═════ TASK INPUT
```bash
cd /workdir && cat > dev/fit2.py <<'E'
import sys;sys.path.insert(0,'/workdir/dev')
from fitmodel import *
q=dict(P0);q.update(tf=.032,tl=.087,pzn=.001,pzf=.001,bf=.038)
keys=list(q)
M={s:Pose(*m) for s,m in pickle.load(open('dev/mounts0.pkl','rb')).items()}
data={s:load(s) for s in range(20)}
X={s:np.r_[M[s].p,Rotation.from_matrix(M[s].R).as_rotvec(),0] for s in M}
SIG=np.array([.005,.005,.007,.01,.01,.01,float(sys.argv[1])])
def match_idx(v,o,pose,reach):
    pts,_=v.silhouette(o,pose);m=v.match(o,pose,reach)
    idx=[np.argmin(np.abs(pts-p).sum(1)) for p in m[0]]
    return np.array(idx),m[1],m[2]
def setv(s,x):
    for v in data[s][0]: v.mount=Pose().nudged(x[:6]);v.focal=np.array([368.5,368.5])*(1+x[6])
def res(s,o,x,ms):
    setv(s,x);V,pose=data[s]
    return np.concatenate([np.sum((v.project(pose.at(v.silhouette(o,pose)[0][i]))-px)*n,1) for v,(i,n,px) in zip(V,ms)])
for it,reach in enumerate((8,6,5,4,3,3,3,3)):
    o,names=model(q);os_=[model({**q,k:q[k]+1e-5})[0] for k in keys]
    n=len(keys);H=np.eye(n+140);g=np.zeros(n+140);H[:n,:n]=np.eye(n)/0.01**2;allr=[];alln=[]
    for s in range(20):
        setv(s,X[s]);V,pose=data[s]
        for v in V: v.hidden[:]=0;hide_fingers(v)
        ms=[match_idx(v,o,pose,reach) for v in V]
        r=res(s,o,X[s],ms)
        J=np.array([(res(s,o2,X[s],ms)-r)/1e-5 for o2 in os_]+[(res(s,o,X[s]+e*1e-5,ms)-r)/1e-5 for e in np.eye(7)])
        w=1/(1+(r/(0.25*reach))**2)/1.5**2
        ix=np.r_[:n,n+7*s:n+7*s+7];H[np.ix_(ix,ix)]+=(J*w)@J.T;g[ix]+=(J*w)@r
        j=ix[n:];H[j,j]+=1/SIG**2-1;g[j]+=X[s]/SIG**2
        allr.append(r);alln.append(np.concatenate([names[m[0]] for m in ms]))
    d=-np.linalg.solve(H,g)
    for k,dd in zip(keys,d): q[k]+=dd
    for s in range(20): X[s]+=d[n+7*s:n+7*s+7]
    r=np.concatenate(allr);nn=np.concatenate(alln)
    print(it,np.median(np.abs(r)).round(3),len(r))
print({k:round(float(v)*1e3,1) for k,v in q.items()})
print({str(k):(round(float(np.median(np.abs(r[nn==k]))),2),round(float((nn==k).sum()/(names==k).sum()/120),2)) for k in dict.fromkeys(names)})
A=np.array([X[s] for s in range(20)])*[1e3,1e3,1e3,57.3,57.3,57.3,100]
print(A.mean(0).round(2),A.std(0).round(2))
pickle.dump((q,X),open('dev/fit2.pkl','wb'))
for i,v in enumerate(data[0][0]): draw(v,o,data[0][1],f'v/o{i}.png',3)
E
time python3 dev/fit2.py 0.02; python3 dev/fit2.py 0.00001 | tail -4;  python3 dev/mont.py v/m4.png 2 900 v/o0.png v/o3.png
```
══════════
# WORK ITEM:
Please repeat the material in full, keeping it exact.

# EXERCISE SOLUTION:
```bash
cd /workdir && cat > dev/fit2.py <<'E'
import sys;sys.path.insert(0,'/workdir/dev')
from fitmodel import *
q=dict(P0);q.update(tf=.032,tl=.087,pzn=.001,pzf=.001,bf=.038)
keys=list(q)
M={s:Pose(*m) for s,m in pickle.load(open('dev/mounts0.pkl','rb')).items()}
data={s:load(s) for s in range(20)}
X={s:np.r_[M[s].p,Rotation.from_matrix(M[s].R).as_rotvec(),0] for s in M}
SIG=np.array([.005,.005,.007,.01,.01,.01,float(sys.argv[1])])
def match_idx(v,o,pose,reach):
    pts,_=v.silhouette(o,pose);m=v.match(o,pose,reach)
    idx=[np.argmin(np.abs(pts-p).sum(1)) for p in m[0]]
    return np.array(idx),m[1],m[2]
def setv(s,x):
    for v in data[s][0]: v.mount=Pose().nudged(x[:6]);v.focal=np.array([368.5,368.5])*(1+x[6])
def res(s,o,x,ms):
    setv(s,x);V,pose=data[s]
    return np.concatenate([np.sum((v.project(pose.at(v.silhouette(o,pose)[0][i]))-px)*n,1) for v,(i,n,px) in zip(V,ms)])
for it,reach in enumerate((8,6,5,4,3,3,3,3)):
    o,names=model(q);os_=[model({**q,k:q[k]+1e-5})[0] for k in keys]
    n=len(keys);H=np.eye(n+140);g=np.zeros(n+140);H[:n,:n]=np.eye(n)/0.01**2;allr=[];alln=[]
    for s in range(20):
        setv(s,X[s]);V,pose=data[s]
        for v in V: v.hidden[:]=0;hide_fingers(v)
        ms=[match_idx(v,o,pose,reach) for v in V]
        r=res(s,o,X[s],ms)
        J=np.array([(res(s,o2,X[s],ms)-r)/1e-5 for o2 in os_]+[(res(s,o,X[s]+e*1e-5,ms)-r)/1e-5 for e in np.eye(7)])
        w=1/(1+(r/(0.25*reach))**2)/1.5**2
        ix=np.r_[:n,n+7*s:n+7*s+7];H[np.ix_(ix,ix)]+=(J*w)@J.T;g[ix]+=(J*w)@r
        j=ix[n:];H[j,j]+=1/SIG**2-1;g[j]+=X[s]/SIG**2
        allr.append(r);alln.append(np.concatenate([names[m[0]] for m in ms]))
    d=-np.linalg.solve(H,g)
    for k,dd in zip(keys,d): q[k]+=dd
    for s in range(20): X[s]+=d[n+7*s:n+7*s+7]
    r=np.concatenate(allr);nn=np.concatenate(alln)
    print(it,np.median(np.abs(r)).round(3),len(r))
print({k:round(float(v)*1e3,1) for k,v in q.items()})
print({str(k):(round(float(np.median(np.abs(r[nn==k]))),2),round(float((nn==k).sum()/(names==k).sum()/120),2)) for k in dict.fromkeys(names)})
A=np.array([X[s] for s in range(20)])*[1e3,1e3,1e3,57.3,57.3,57.3,100]
print(A.mean(0).round(2),A.std(0).round(2))
pickle.dump((q,X),open('dev/fit2.pkl','wb'))
for i,v in enumerate(data[0][0]): draw(v,o,data[0][1],f'v/o{i}.png',3)
E
time python3 dev/fit2.py 0.02; python3 dev/fit2.py 0.00001 | tail -4;  python3 dev/mont.py v/m4.png 2 900 v/o0.png v/o3.png
```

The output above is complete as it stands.